Степан приходил вечером усталый, намотавшись по своим коммунам и артелям, ужинал, уходил в спальню, отмахнувшись от матери, требовавшей, чтобы он, «пролетарий вонючий», в бане помылся, бросал: «Утром!» – и засыпал мертво. Или бормотал Парасеньке тревожное: «Загребут меня, как пить дать… такие вроде Данилки Сороки… А Учитель за него… Сегодни не дал отряду ГПУ Акимовское хозяйство экспроприировать… Он ведь сам к нам! Аким осознал после моих бесед… Чего вы прете как быки-перволетки?..»
Особенно трудно Прасковье было в те дни, когда пекли хлеб. Еду она готовила в летней кути во дворе, а хлеб пекли только в доме. И нигде не было спасения от удушающей жары, и не успевала Прасковья к возвращению домашних с полей управиться, вперевалочку передвигаясь, боясь в руки взять лишний предмет.
Она упала возле летней кути.
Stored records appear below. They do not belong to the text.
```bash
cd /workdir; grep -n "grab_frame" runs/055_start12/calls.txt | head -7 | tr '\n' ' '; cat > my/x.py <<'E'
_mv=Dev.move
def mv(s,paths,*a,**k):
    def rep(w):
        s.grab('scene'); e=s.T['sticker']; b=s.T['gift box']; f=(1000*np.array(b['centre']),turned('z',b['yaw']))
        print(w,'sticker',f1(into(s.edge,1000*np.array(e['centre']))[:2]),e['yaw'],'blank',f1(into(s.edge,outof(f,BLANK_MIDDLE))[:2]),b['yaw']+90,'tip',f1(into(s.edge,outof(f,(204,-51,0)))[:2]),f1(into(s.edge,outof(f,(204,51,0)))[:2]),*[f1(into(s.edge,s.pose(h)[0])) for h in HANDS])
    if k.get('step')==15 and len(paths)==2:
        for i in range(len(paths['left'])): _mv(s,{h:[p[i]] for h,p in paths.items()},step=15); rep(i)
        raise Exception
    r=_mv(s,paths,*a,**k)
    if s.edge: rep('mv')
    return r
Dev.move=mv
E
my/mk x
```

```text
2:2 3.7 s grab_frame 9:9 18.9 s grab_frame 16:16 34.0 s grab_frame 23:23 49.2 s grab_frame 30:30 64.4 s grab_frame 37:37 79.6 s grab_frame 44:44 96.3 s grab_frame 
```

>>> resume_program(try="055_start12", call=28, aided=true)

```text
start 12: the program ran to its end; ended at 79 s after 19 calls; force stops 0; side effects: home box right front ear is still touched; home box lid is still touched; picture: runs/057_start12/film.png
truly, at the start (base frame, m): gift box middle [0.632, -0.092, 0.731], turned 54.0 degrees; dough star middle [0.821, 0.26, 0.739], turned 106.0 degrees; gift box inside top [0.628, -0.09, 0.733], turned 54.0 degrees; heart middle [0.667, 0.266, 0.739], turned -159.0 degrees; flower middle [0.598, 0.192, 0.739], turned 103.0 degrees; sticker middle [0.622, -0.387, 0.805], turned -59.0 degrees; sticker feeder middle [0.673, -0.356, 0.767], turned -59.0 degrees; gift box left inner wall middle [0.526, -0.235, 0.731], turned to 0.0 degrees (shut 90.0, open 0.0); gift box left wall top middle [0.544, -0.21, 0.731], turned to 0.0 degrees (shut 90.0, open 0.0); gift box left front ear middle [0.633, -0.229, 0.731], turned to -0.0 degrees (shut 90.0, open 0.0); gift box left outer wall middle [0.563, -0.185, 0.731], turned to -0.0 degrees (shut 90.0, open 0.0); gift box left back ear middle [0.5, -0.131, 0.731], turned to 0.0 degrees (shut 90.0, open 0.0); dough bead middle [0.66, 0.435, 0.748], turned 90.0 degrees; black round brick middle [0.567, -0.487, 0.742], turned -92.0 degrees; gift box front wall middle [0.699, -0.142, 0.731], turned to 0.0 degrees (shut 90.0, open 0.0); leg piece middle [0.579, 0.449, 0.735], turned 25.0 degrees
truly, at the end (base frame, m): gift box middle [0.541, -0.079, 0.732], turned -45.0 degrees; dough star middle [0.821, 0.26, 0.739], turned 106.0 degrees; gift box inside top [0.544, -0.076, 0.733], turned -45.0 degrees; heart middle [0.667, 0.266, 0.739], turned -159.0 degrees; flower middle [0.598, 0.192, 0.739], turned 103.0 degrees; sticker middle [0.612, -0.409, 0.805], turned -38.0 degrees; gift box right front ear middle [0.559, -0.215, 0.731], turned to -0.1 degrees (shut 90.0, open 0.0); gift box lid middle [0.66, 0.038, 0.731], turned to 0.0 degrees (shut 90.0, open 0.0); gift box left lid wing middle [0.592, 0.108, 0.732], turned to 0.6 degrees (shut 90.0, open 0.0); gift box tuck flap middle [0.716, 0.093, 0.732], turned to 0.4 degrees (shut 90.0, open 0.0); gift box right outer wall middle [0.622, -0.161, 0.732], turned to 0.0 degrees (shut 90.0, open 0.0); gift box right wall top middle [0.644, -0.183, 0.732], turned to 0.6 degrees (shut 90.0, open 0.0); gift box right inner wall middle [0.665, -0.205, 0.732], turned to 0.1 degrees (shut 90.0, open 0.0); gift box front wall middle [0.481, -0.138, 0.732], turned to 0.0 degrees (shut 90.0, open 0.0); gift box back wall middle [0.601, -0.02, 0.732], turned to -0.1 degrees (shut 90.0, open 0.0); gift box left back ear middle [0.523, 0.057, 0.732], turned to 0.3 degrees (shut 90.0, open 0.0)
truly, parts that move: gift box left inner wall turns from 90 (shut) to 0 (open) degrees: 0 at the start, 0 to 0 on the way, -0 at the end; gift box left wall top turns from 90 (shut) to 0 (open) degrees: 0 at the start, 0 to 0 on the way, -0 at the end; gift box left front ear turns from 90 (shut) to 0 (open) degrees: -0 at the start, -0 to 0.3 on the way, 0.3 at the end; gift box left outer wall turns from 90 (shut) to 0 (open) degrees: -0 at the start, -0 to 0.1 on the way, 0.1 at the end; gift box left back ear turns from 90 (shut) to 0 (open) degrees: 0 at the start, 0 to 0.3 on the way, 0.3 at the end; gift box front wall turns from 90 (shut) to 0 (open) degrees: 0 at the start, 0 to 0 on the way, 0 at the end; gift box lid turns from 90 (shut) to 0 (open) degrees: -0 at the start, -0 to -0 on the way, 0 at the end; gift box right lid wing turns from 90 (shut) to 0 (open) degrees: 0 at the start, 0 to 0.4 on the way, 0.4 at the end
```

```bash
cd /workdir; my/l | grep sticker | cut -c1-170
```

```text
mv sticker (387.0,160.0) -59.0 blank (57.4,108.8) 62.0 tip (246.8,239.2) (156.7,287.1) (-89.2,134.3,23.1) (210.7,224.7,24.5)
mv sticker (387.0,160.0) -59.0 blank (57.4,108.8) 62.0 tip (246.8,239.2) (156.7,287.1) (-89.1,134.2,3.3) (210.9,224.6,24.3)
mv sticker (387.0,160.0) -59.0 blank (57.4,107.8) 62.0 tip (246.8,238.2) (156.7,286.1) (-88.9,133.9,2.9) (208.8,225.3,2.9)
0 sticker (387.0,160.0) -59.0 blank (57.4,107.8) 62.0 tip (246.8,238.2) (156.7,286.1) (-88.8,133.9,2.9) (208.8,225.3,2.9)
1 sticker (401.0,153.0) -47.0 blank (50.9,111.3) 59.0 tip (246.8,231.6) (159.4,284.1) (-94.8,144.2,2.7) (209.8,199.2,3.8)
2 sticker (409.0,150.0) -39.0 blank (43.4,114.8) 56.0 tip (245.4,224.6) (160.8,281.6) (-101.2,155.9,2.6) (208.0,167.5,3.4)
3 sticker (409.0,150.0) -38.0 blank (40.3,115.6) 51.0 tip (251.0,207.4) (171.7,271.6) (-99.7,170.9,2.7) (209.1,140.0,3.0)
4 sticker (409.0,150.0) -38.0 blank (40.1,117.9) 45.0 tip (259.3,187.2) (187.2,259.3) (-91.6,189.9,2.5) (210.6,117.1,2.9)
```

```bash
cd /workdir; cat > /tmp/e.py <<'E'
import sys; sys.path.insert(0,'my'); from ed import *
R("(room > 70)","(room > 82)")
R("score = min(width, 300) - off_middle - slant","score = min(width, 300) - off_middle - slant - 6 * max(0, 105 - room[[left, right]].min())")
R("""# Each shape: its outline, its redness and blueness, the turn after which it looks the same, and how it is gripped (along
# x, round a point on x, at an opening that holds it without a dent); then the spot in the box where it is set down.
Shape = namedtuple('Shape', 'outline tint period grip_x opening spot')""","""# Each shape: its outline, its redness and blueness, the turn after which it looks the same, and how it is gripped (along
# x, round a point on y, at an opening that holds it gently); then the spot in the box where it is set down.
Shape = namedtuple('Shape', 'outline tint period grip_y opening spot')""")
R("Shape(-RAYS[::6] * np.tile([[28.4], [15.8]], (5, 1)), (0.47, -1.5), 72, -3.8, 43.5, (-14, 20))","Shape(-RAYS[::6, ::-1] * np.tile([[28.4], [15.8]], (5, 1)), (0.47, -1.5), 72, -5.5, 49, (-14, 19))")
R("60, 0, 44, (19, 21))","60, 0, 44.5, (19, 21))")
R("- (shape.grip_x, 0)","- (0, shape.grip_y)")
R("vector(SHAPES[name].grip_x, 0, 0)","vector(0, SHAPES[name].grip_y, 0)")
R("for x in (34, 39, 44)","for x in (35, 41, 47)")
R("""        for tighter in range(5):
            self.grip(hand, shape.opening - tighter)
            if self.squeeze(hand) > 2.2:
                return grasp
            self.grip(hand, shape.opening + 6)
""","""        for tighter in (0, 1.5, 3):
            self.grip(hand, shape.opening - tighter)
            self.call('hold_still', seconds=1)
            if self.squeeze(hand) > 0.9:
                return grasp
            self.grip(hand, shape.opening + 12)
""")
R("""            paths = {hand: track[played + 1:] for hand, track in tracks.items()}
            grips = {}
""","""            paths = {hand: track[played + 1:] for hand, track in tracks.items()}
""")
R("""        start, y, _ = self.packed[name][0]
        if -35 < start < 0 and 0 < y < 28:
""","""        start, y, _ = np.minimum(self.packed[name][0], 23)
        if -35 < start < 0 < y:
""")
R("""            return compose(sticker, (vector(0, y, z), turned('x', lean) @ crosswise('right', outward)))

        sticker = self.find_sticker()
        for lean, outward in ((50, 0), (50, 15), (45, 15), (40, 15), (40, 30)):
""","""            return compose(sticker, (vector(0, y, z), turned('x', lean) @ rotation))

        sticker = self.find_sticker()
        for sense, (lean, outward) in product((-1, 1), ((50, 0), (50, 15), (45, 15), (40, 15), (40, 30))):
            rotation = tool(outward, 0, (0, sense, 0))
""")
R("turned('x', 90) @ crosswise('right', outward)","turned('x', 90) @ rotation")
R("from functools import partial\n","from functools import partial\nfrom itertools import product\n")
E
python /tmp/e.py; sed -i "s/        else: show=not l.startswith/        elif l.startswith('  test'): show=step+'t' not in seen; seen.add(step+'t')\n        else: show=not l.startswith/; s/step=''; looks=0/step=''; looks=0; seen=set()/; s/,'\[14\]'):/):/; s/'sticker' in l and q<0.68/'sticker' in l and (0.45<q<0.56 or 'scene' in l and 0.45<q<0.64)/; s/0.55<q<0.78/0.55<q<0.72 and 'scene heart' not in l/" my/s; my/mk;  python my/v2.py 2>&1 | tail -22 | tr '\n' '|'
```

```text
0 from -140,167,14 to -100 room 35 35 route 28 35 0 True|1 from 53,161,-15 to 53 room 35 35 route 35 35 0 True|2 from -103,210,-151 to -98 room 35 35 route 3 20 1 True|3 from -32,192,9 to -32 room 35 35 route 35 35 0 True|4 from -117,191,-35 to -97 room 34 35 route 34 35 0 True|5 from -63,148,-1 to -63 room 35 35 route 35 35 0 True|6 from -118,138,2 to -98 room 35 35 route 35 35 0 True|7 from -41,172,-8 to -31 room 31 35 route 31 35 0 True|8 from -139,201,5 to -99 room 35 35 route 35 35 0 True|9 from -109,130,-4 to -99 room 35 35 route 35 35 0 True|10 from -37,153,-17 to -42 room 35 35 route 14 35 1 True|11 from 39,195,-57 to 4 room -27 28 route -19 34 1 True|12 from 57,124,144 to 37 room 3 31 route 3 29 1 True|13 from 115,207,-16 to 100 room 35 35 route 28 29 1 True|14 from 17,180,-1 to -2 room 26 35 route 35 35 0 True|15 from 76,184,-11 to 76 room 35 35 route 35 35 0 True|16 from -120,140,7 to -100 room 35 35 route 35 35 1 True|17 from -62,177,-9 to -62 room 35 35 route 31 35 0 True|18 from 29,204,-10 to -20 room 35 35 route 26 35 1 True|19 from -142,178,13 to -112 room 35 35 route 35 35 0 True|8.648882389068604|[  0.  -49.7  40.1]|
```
Нужно было большой чугунок с огня убрать, чтобы варево не подгорело. Взять ухват, подцепить чугунок и в сторону сдвинуть. Не получилось, силы подвели… Упала, в полете ухват чугунок запрокинул, и содержимое растеклось по стенке печи, на землю пролилось, обварив ногу Прасковье. Она разрыдалась от боли и страха – испортила еду для семьи, которая вот-вот с поля вернется.
Они вошли во двор и увидели дикое: в летней кути Прасковья, плачущая, ползает в луже чего-то напоминающего блевотину, пытается встать и снова падает, валится на бок.
– Господи Исусе! – ахнула Марфа.
Еремей заметил валяющийся на земле чугунок и понял, что произошло.
Он подбежал к невестке, подхватил ее на руки и гневно бросил жене:
– Совсем ты, Турка… ити твою… Турка!
Он понес Прасковью в дом. Анфиса пришла в себя, велела Акиму принести льда из ледника и поспешила за мужем.
– Нет в тебе жалости к людям, – говорил Еремей. – Кому ты? Для кого ты? Беременных девок загнала вусмерть, кулачиха! Уеду я, не могу смотреть…
Прасковье было непривычно, стыдно… и очень приятно, что свекор несет ее, нежно на постель опускает. Какие руки у него! Сильные и мягкие… Отеческие? Такие и есть отеческие? Ведь родного батюшки объятий она не ведала… Раньше часто Степан ее на руки подхватывал и кружил по комнате, но сейчас опасался ее состояния, да и не до кружений ему было. А ей хотелось! Так хотелось, чтобы оторвали от земли, по которой тяжко ступать чугунными ногами, подержали на руках, побаюкали, как маленькую…
Родители ссорились. Прасковья глаза закрыла, но уши-то не заткнешь.
– Я терпел, – зло говорил Еремей Николаевич, – изо всей своей мочи терпел. Но ты меня, Турка, до нижнего донышка вычерпала.